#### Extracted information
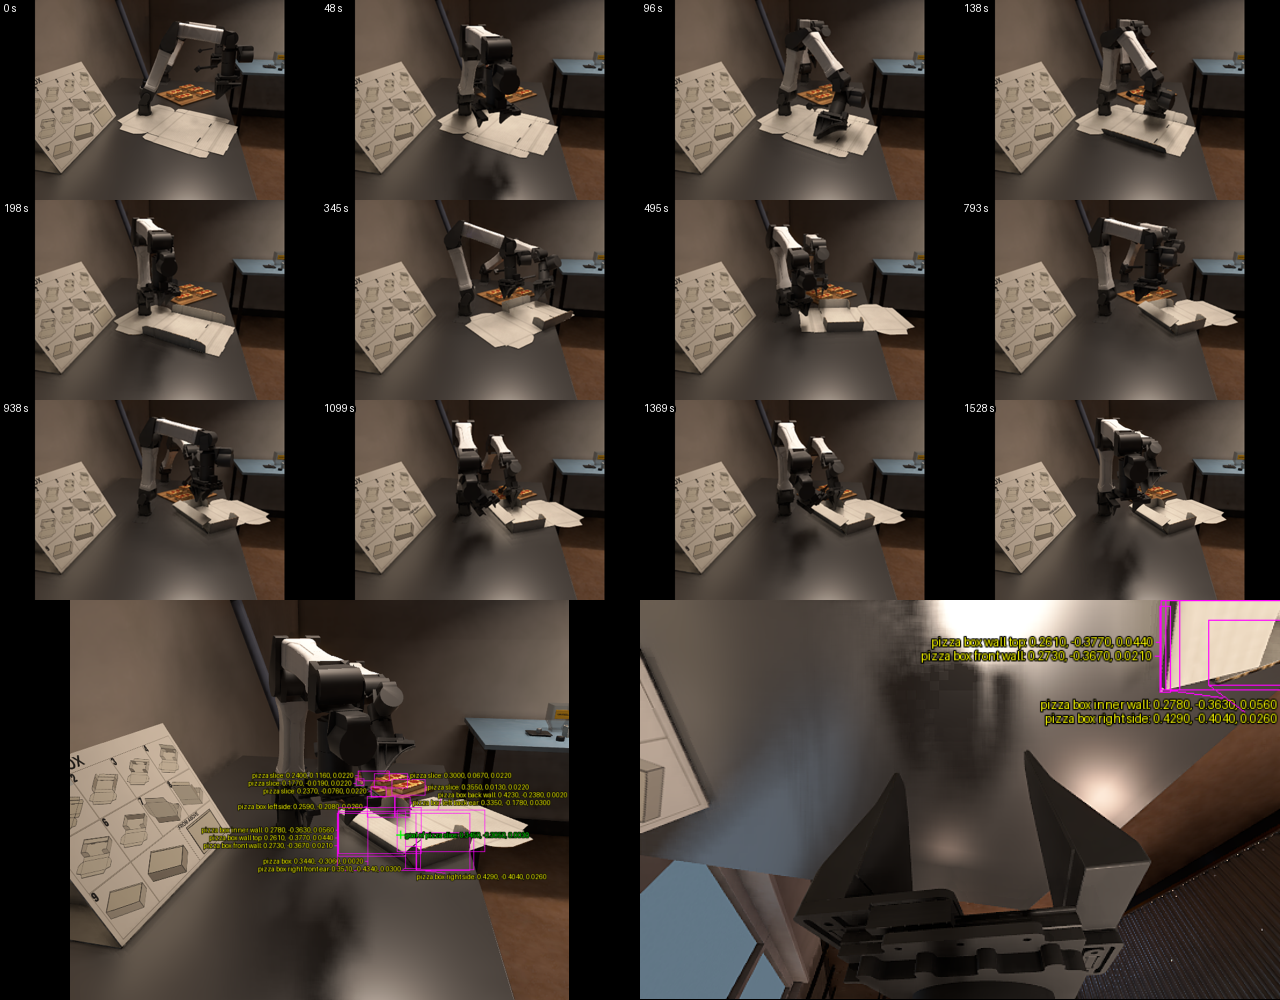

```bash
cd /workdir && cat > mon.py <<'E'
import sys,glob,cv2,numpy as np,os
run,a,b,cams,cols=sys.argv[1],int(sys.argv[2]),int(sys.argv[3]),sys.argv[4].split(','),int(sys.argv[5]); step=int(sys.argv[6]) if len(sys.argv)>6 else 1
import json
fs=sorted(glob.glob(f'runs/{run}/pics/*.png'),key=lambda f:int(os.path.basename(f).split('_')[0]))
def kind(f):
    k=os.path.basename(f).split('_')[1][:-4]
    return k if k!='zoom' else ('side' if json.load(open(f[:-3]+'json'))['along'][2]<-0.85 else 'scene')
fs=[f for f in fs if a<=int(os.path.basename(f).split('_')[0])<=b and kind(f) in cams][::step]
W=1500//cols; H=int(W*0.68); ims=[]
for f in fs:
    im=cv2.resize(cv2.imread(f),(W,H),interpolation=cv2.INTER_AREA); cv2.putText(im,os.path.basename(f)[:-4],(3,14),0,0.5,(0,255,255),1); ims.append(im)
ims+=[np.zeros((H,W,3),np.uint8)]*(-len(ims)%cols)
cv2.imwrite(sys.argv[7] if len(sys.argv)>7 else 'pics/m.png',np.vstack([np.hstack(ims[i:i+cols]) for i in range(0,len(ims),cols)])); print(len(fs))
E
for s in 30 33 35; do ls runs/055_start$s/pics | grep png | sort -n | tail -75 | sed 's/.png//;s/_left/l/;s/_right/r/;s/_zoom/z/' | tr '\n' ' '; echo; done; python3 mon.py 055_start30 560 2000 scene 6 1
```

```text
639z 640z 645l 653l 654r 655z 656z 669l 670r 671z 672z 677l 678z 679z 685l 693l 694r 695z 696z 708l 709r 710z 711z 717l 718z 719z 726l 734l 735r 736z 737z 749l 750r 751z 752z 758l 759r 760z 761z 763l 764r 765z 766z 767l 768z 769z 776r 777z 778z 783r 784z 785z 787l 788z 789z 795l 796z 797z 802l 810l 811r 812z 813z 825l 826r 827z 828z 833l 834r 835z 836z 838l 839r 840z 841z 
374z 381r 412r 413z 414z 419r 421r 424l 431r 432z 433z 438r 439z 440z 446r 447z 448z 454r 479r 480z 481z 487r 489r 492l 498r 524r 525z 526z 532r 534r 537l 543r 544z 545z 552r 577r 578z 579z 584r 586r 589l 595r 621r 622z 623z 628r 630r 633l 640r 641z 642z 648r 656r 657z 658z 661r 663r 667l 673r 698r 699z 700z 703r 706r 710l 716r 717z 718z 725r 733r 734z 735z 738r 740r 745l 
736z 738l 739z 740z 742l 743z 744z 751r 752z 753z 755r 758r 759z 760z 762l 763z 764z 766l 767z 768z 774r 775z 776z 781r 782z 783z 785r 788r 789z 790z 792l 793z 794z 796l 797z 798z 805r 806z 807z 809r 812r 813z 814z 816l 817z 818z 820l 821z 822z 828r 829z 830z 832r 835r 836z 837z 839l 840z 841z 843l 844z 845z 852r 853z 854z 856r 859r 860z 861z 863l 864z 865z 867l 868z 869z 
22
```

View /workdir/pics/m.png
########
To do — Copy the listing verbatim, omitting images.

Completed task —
```bash
cd /workdir && cat > mon.py <<'E'
import sys,glob,cv2,numpy as np,os
run,a,b,cams,cols=sys.argv[1],int(sys.argv[2]),int(sys.argv[3]),sys.argv[4].split(','),int(sys.argv[5]); step=int(sys.argv[6]) if len(sys.argv)>6 else 1
import json
fs=sorted(glob.glob(f'runs/{run}/pics/*.png'),key=lambda f:int(os.path.basename(f).split('_')[0]))
def kind(f):
    k=os.path.basename(f).split('_')[1][:-4]
    return k if k!='zoom' else ('side' if json.load(open(f[:-3]+'json'))['along'][2]<-0.85 else 'scene')
fs=[f for f in fs if a<=int(os.path.basename(f).split('_')[0])<=b and kind(f) in cams][::step]
W=1500//cols; H=int(W*0.68); ims=[]
for f in fs:
    im=cv2.resize(cv2.imread(f),(W,H),interpolation=cv2.INTER_AREA); cv2.putText(im,os.path.basename(f)[:-4],(3,14),0,0.5,(0,255,255),1); ims.append(im)
ims+=[np.zeros((H,W,3),np.uint8)]*(-len(ims)%cols)
cv2.imwrite(sys.argv[7] if len(sys.argv)>7 else 'pics/m.png',np.vstack([np.hstack(ims[i:i+cols]) for i in range(0,len(ims),cols)])); print(len(fs))
E
for s in 30 33 35; do ls runs/055_start$s/pics | grep png | sort -n | tail -75 | sed 's/.png//;s/_left/l/;s/_right/r/;s/_zoom/z/' | tr '\n' ' '; echo; done; python3 mon.py 055_start30 560 2000 scene 6 1
```

```text
639z 640z 645l 653l 654r 655z 656z 669l 670r 671z 672z 677l 678z 679z 685l 693l 694r 695z 696z 708l 709r 710z 711z 717l 718z 719z 726l 734l 735r 736z 737z 749l 750r 751z 752z 758l 759r 760z 761z 763l 764r 765z 766z 767l 768z 769z 776r 777z 778z 783r 784z 785z 787l 788z 789z 795l 796z 797z 802l 810l 811r 812z 813z 825l 826r 827z 828z 833l 834r 835z 836z 838l 839r 840z 841z 
374z 381r 412r 413z 414z 419r 421r 424l 431r 432z 433z 438r 439z 440z 446r 447z 448z 454r 479r 480z 481z 487r 489r 492l 498r 524r 525z 526z 532r 534r 537l 543r 544z 545z 552r 577r 578z 579z 584r 586r 589l 595r 621r 622z 623z 628r 630r 633l 640r 641z 642z 648r 656r 657z 658z 661r 663r 667l 673r 698r 699z 700z 703r 706r 710l 716r 717z 718z 725r 733r 734z 735z 738r 740r 745l 
736z 738l 739z 740z 742l 743z 744z 751r 752z 753z 755r 758r 759z 760z 762l 763z 764z 766l 767z 768z 774r 775z 776z 781r 782z 783z 785r 788r 789z 790z 792l 793z 794z 796l 797z 798z 805r 806z 807z 809r 812r 813z 814z 816l 817z 818z 820l 821z 822z 828r 829z 830z 832r 835r 836z 837z 839l 840z 841z 843l 844z 845z 852r 853z 854z 856r 859r 860z 861z 863l 864z 865z 867l 868z 869z 
22
```

View /workdir/pics/m.png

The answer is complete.